Clive Aslet and his new book, The Story of the Country House
“The people who lived in these houses behaved in a way that was totally unlike that of the population at large, or the way that we would behave now,” says Aslet. “[What] makes the life of the Royal family sometimes seem rather strange is that they still live as they might've done in the Edwardian period. It’s completely prehistoric. That has a fascination. The Royal family from the outside appears to be extraordinarily privileged and have amazing artworks and plates of gold and silver and all the rest of it, but actually, does it make human happiness?”
From the tall windows in the great hall of Stokesay Castle in Shropshire, to the incredible Baroque stylings of Burghley House in Peterborough, the white domes of Chiswick House in London and the newly completed Folly at Wolverton House, built for publishing titan and author Nicholas Coleridge, the book tells the history of myriad exceptional British houses and the families that inhabited them. Each reveals themes of power and expectation that cut to the core of society.
The Baroque Heaven Room at Burghley House Credit: The Burghley House Collection
Indeed, the country house has existed as an expression of might for hundreds of years. In the Middle Ages and Renaissance periods, tapestries lining the walls were status symbols, due to their fantastic cost. Some were extraordinarily coloured, woven with rare gold or red thread, in contrast to ordinary houses, which would have been gloomy. Furniture was hand-crafted and therefore a symbol of wealth. King Henry VIII, lord of 63 palaces, had a particularly intricate system of chests labeled according to the rooms that he occupied. Every time he arrived at a new palace, they were unpacked and he had exactly the same furniture in exactly the same rooms as the last. When he left, the rooms became shells until his return.
In the Tudor period, great displays of gold and silver plates were laid out, buffet style, for the world to see. It was part of the notion of ‘magnificence’, championed by James I. The King was keen that lords lived in their country estates and ensured the tables of their great halls were groaning with delicacies to treat friends, travellers and the poor. “That was good for everybody because the lord was spending money, he was employing people. It justified extravagant senators,” says Aslet. “I don't think it was a very democratic view.” That idea endured until the Regency period, when luxury was defined by lavish, week-long parties and Bridgerton-style opulence.
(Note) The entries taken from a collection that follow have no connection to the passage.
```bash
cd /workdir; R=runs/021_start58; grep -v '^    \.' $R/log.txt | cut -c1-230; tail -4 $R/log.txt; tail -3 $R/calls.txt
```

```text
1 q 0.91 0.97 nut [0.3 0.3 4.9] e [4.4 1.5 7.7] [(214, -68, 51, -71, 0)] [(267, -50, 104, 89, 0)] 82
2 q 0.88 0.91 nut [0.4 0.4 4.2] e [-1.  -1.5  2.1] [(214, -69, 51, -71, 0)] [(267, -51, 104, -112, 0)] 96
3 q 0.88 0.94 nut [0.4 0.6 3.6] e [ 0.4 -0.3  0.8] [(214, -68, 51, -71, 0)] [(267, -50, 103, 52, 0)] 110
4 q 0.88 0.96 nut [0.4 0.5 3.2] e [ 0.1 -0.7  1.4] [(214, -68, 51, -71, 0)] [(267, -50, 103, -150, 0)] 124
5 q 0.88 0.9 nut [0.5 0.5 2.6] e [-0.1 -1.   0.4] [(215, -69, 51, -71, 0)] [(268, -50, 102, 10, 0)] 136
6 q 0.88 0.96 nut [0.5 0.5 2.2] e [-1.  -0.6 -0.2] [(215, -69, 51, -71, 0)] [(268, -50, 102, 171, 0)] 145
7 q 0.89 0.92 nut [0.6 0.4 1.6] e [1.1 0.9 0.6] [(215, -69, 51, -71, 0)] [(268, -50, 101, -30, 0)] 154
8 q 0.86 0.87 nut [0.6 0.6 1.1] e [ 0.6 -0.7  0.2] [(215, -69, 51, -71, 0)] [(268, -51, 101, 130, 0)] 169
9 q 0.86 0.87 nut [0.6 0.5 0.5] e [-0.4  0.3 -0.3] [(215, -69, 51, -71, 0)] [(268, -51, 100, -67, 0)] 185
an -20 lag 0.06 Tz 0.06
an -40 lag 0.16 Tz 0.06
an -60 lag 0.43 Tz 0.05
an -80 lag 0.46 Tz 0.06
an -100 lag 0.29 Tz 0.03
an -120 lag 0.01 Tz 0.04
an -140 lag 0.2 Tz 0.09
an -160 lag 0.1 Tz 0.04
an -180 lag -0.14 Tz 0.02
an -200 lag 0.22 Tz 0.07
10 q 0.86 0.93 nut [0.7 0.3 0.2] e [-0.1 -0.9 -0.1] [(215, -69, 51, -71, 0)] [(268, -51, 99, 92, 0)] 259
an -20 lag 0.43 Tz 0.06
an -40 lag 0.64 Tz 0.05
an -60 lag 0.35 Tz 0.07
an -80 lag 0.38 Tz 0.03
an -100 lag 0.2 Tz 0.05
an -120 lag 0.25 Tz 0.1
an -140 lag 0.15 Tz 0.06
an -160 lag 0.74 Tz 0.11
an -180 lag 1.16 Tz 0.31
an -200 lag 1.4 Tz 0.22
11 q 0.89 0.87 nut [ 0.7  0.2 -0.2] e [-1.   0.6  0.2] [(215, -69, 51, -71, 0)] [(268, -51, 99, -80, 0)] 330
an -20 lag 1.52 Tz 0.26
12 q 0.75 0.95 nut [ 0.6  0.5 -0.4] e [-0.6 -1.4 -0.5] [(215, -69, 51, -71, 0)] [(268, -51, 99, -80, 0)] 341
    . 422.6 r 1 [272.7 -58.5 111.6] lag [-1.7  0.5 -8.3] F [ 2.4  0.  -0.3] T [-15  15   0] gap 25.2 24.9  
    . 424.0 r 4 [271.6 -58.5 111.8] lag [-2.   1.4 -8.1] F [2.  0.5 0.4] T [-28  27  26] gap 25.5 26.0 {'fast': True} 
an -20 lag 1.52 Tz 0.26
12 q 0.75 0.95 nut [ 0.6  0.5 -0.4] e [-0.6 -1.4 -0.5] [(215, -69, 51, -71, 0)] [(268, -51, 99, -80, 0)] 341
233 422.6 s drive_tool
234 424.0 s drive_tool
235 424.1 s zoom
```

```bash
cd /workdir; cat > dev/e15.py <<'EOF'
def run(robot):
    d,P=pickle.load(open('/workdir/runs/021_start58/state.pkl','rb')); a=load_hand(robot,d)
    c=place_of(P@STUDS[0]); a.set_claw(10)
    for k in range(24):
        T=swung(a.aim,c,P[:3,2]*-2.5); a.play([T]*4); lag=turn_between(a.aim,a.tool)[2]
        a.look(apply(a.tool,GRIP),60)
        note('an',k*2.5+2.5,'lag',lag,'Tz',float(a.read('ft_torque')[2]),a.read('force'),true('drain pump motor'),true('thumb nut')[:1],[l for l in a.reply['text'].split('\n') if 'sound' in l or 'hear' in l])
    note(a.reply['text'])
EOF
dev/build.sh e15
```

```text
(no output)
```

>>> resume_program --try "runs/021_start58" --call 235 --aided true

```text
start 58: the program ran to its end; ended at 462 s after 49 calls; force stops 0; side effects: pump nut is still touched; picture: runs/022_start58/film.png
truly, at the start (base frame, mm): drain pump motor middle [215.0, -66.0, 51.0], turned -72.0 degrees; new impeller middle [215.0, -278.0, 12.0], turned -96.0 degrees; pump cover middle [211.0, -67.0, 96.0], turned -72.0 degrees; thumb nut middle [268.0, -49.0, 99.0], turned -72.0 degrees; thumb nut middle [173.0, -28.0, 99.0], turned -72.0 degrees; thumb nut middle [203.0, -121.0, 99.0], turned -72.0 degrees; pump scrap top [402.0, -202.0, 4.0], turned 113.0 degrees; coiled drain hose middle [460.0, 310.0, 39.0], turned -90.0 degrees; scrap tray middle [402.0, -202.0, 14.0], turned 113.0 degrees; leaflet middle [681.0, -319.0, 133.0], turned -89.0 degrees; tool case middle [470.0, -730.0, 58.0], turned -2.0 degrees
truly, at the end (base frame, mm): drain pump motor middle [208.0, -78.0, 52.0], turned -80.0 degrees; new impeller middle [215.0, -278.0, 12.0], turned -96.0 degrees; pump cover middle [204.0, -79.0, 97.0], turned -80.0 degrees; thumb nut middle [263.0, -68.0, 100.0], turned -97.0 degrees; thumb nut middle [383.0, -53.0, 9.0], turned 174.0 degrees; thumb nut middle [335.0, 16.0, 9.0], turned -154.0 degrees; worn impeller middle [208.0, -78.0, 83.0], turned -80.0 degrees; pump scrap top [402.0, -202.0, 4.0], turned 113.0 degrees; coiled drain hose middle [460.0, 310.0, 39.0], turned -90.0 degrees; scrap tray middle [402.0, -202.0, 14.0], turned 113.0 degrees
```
Stansted Park stands in 1800 acres of extraordinary landscaped parkland and ancient forest
Horses have always been symbols of refinement but having your home resemble a castle was often the ultimate sign of prestige. Even before the end of the Middle Ages, there was a revival in chivalry, and landowners wanted to erect battlements; later, in the period of Charles I, people re-romanticised the idea of castle living, which lasted until the early 19th century. In present times, the dial has changed again. Luxury in the age of the mobile phone is defined by privacy, and that has spurred on a revival in country houses. “People don’t really know what you’re doing. If you have an estate, then you have a very nice area of your own, which you can turn into your own personal Arcadia.”
While today, showing too much wealth can be considered vulgar, The Story of the Country House shows the opposite was true of the past. “If you were in court, you had to buy these houses to show that you were in the game,” says Aslet. “If you didn’t, it looked as though you were rather insignificant.”
Hopetoun House in South Queensferry Credit: Dylan Thomas
This proliferated a panic-inducing dilemma for noblemen who lacked the appropriate finances. Around 1600, the Lord De L’Isle of the time was absolutely broke, explains Aslet. With building in progress at his family seat, Penshurst in Kent, Christmas was coming on along with pressure to live it up in the expected manner.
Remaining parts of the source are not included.